Proprioception Preservation
The recently described agonist-antagonist myoneural interface (AMI) is a surgical construct designed to preserve or restore proprioception in an amputated limb.[12] Creation of an AMI involves coaptation of two innervated, vascularized muscles that have a natural agonist-antagonist relationship in an intact limb. AMIs may be constructed utilizing native tissues, or via regenerative techniques such as TMR or RPNI construction.[13],[14]
A single AMI is constructed as an emulator for each joint for which restoration of proprioception is desired. To date, AMI construction has been described in the setting of acute TTA, TFA, TRA and THA. Early results from patients who have undergone these procedures have evidenced an unprecedented degree of phantom limb sensation that appears to augment residual limb function, diminish neuropathic pain and prevent downstream limb atrophy.[15],[16]
Vascularized Composite Allotransplantation
The first transplantation of a hand was performed in 1964, harkening the development of the field of vascularized composite allotransplantation (VCA).[17] Since that time, over 100 upper extremity and at least 4 lower extremity transplantation procedures have been performed worldwide.[18]
These procedures require obligatory lifelong immunosuppression and are characterized by extended reinnervation recovery periods. Furthermore, functional outcomes from such procedures have been highly variable and chronic rejection has emerged as a cause for eventual graft failure in a subset of transplanted patients.[19]

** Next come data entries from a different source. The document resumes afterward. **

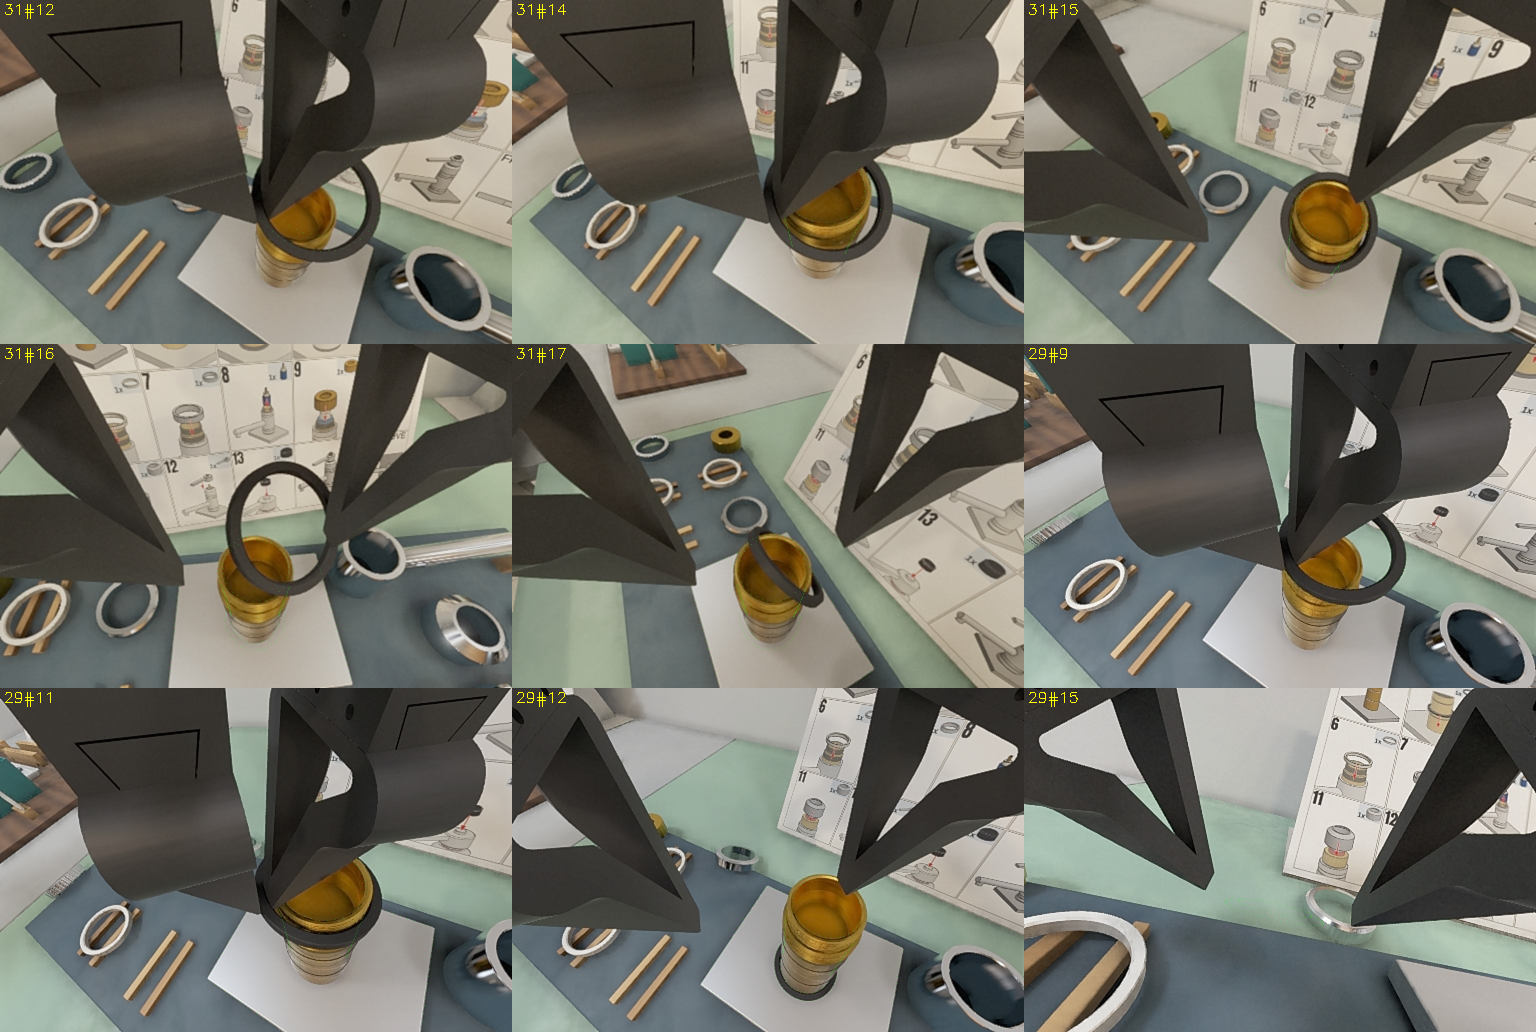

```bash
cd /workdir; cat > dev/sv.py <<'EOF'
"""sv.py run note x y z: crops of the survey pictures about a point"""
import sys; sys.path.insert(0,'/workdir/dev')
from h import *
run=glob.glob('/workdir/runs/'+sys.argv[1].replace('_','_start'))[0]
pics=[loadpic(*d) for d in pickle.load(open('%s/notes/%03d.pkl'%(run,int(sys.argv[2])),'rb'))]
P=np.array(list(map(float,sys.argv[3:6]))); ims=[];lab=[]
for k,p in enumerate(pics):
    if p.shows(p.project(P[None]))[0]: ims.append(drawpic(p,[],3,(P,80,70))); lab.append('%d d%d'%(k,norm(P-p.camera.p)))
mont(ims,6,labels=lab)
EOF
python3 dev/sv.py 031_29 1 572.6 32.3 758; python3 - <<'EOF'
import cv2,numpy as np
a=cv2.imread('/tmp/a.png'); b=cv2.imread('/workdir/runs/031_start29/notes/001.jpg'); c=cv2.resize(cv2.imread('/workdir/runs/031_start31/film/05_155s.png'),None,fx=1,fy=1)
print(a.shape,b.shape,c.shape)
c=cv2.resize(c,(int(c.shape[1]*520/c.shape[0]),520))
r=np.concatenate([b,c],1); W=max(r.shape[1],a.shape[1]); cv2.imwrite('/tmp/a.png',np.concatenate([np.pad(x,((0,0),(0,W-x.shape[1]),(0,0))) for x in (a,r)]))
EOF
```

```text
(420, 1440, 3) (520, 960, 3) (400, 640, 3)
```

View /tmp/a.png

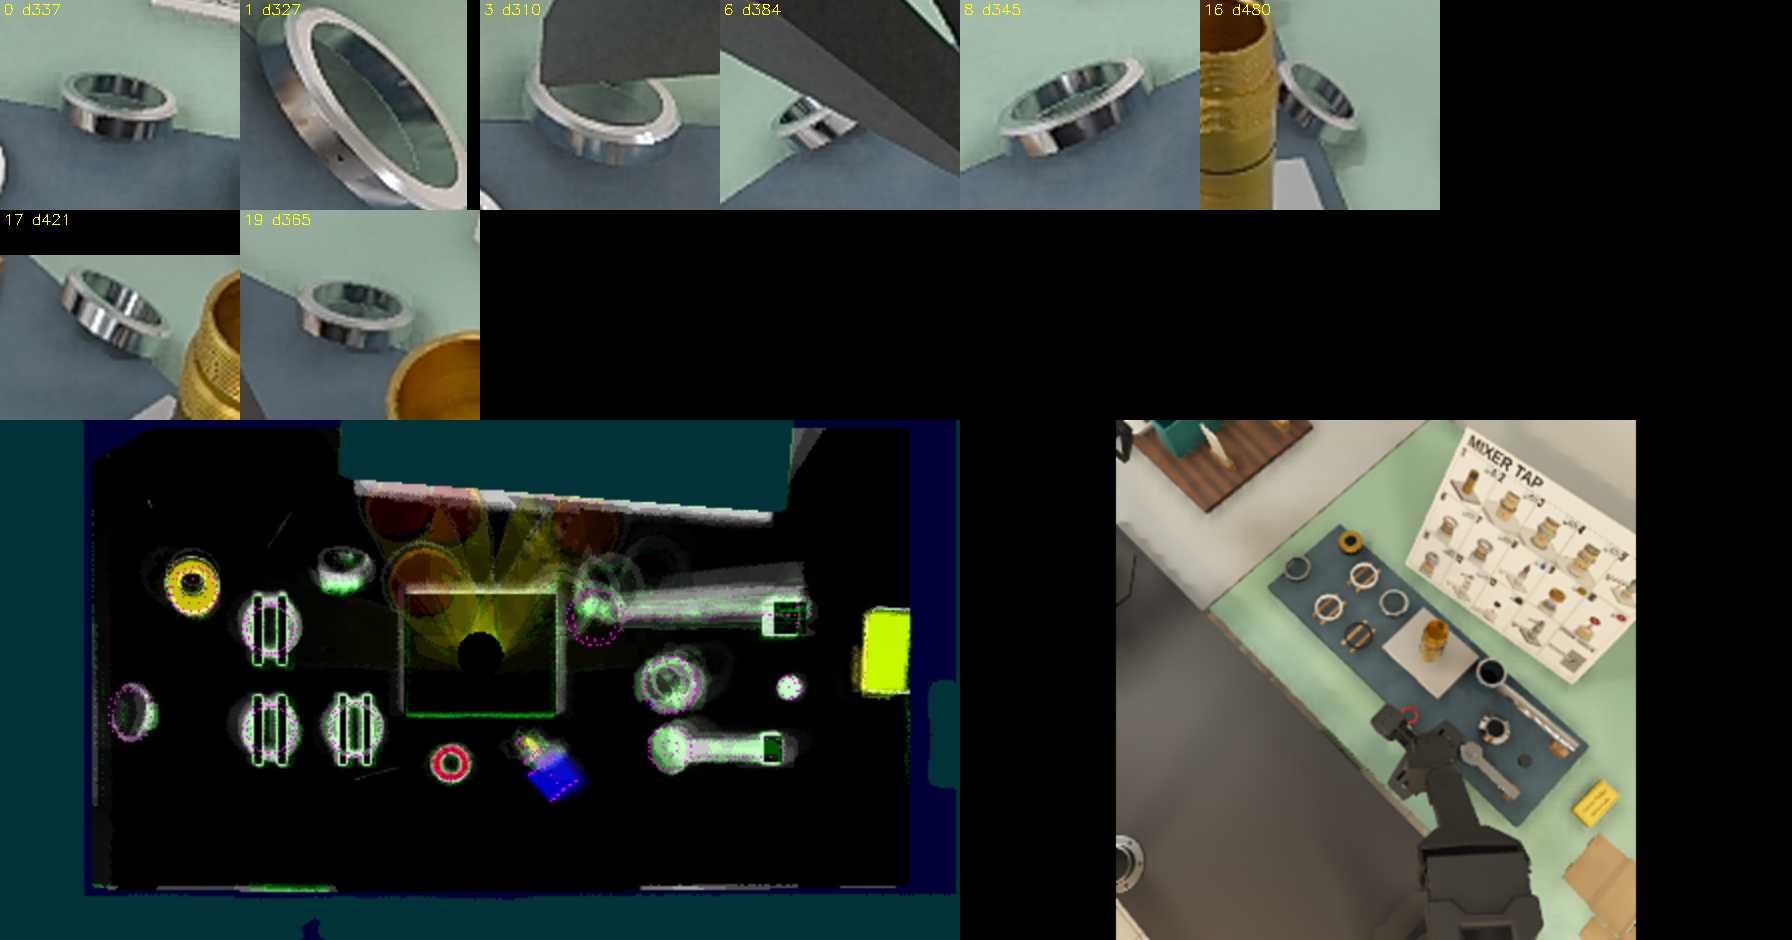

At present, no formal recommendations regarding acute management of extremity amputation sites to optimize patients for downstream VCA candidacy have been developed other than to encourage preservation of optimal residual limb length. Whether VCA emerges as a more widespread option for extremity amputees over time will likely depend on our ability to induce immunologic tolerance and augment nerve regrowth.
Osseointegration
Standard socket interfaces for extremity prostheses carry with them a host of drawbacks including skin irritation due to friction and sweat, frequent refitting requirements due to progressive limb atrophy and difficulty achieving stability in the short residual limbs. An alternative to the standard socket interface is the placement of an implantable device in the medullary canal of the residual limb bony infrastructure that includes a distal abutment that penetrates the distal limb skin and serves as a direct prosthetic attachment point. This device – known as an osseointegrated implant – completely obviates the need for a socket.[20]
Osseointegrated implants have been employed with increasing regularity in TFA and THA scenarios, and have more recently been applied to TTA and TRA scenarios, as well.[21] Placement of such implants is not generally undertaken at the time of acute amputation, but may be considered once a patient has demonstrated an inability to successfully utilize a standard socket. Osseointegrated implants require patients to observe a heightened degree of hygiene in their residual limbs and carry with them the lifelong risk of implant infection and/or failure.

Conclusions

Severe extremity injuries requiring amputation are being witnessed with increasing frequency in the setting of war-related activities. The goals of limb amputation have expanded since the development of basic limb sacrifice techniques; modern notions of limb amputation are increasingly framing it as a reconstructive procedure rather than a surgical failure.
While there are general overarching principles that hold true for limb amputations at all levels, there are specific concerns that must be considered for TTA, TFA, TRA and THA scenarios, respectively. In addition, there are a number of advanced reconstructive techniques that are available to augment extremity amputation outcomes that may be considered if time, resources and surgeon skill allow.